Etude des réponses des cellules NKT et NK induites au cours de la primo-infection par des sporozoïtes de P. yoelii (S. Pied, J. Roland). Nous avons observé que la réponse des cellules NKT à la primo-infection par des sporozoïtes de P. yoelii est hétérogène et compartimentée. Différentes sous-populations de cellules NKT sont activées et leur effectif augmenté dans le foie et la rate au cours de l'infection. Elles sécrètent de l'IFN-γ, une cytokine de type Th1 ayant une activité anti-parasitaire. Les cellules NKT hépatiques produisent l'IFN-γtrès tôt durant l'infection et sembleraient ainsi être impliquées dans l'inhibition du développement des formes intra-hépatiques du parasite in vitro. Elles joueraient ainsi un rôle dans le contrôle des stades précoces du parasite mais également dans l'orientation de la réponse immune adaptative vers un profil Th1 favorisant la mise en place de mécanismes protecteurs. A l'opposé, les cellules NKT de la rate sécrètent l'IFN-γplus tardivement au cours de l'infection et participeraient donc au contrôle des stades érythrocytaires. Néanmoins, les cellules NKT ne sont pas indispensables à l'élimination du parasite, puisque les souris ne possédant pas ces populations de lymphocytes contrôlent l'infection aussi bien que les souris témoins. La population de cellules NK évolue différemment dans la rate et le foie au cours de l'infection par P. yoelii. Leur nombre augmente dans le foie alors qu'il diminue dans la rate. Le répertoire des molécules Ly49 qu'ils expriment n'est pas modifié dans le foie alors qu'il l'est dans la rate. Leur activité cytotoxique ainsi que leur sécrétion d'IFNγ augmentent dans le foie alors que ces deux activités restent à leur niveau basal dans la rate. Des études in vitro et in vivo suggèrent que les cellules NK du foie participeraient au contrôle du développement parasitaire dans la phase précoce de l'infection. Une étude réalisée dans le cadre du Grand Programme Horizontal " Anophèle " a permis de montrer le rôle immunosuppresseur de la salive sur ces réponses immunes induites par Plasmodium.

Etude des réponses pathologiques associées aux manifestations neurologiques dans le modèle d'infection par P. berghei ANKA (S. Pied, P.A. Cazenave). Nous avons précédemment montré que le développement du neuropaludisme chez la souris C57BL/6 est associé à une migration sélective de lymphocytes T CD8+ producteurs de TNF-α ou d'IFN-γ et caractérisés par un répertoire TCRVβ restreint. Nous avons émis l'hypothèse que cette réponse T CD8+ impliquée dans le développement du neuropaludisme pourrait être en partie due à un défaut de contrôle par les cellules TCD4+ régulatrices. Nos résultats montrent que les cellules T CD4+CD25high Foxp3+ productrices d'IL-10 sont augmentées et activées durant l'infection par P. berghei ANKA. Bien qu'elles soient capables de supprimer in vitro la prolifération de cellules TCD4 ou CD8 provenant de souris saines ou infectées et stimulées par de l'anti-CD3, elles ne semblent pas contrôler in vivo la réponse CD8 pathogénique. De plus, la déplétion des cellules T CD4+CD25+ régulatrice n'a aucun effet sur la survenue du neuropaludisme.

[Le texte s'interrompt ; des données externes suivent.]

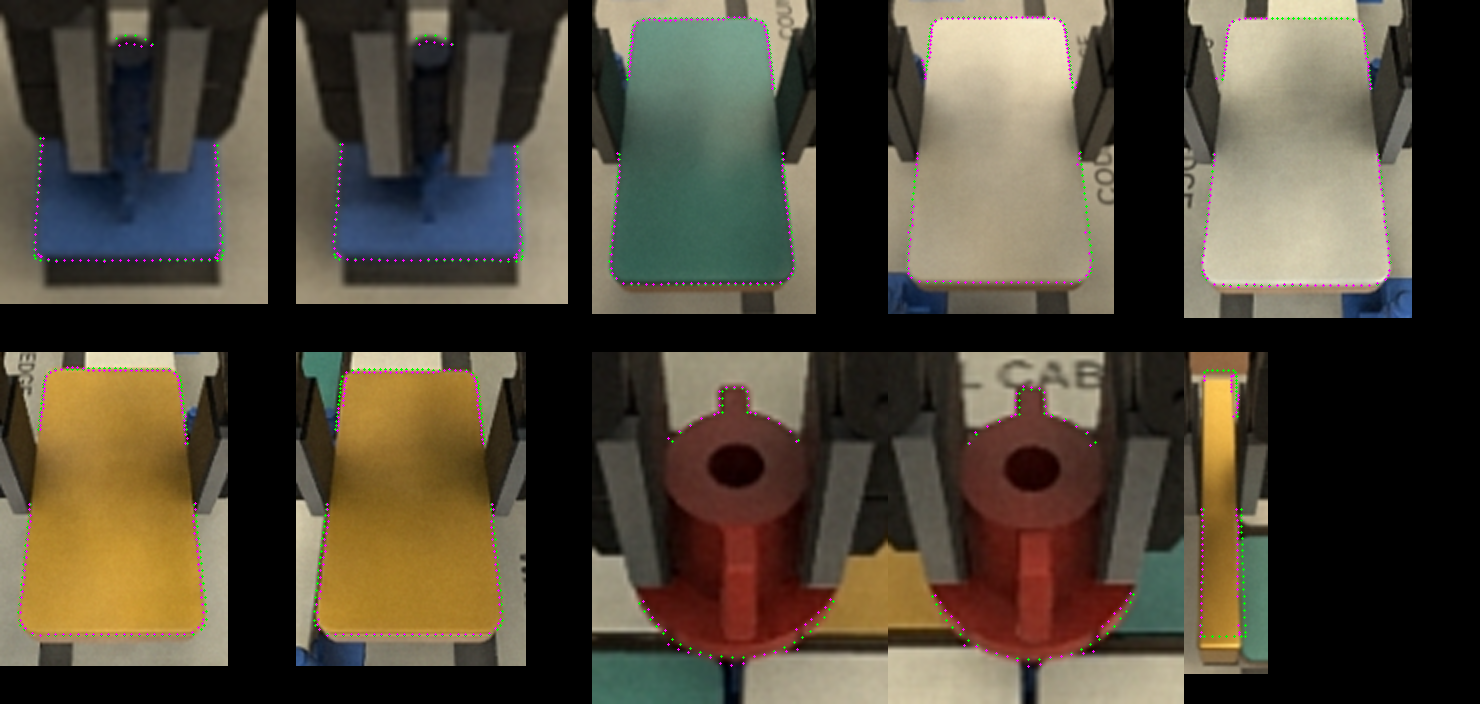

Etude des mécanismes impliqués dans la genèse du neuropaludisme au cours d'une infection à P. falciparum (S. Pied). Nous avons entrepris une étude globale de la réactivité des IgG plasmatiques contre des antigènes de cerveau humain chez des patients ayant développé une infection à P. falciparum asymptomatique, non compliquée ou sévère avec ou sans atteinte neurologique. Cette étude a été réalisée en utilisant la méthode de PANAMA-BLOT (permettant l'analyse simultanée de milliers d'antigènes) couplée à une analyse statistique multiparamétrique. Les résultats obtenus montrent une production d'auto-anticorps dirigés contre des antigènes du cerveau humain significativement plus élevée chez les neuropaludéens et les patients développant une infection asymptomatique par rapport aux accès palustres non compliqués et sévères sans atteinte neurologique. Ces réactivités dirigées contre un groupe d'antigènes de haut poids moléculaire sont corrélées à des concentrations plasmatiques de TNFα élevées chez les neuropaludéens et à de fort taux d'IL-10 chez les porteurs asymptomatiques. Ces résultats suggèrent fortement une association entre auto-réactivité et gravité du paludisme.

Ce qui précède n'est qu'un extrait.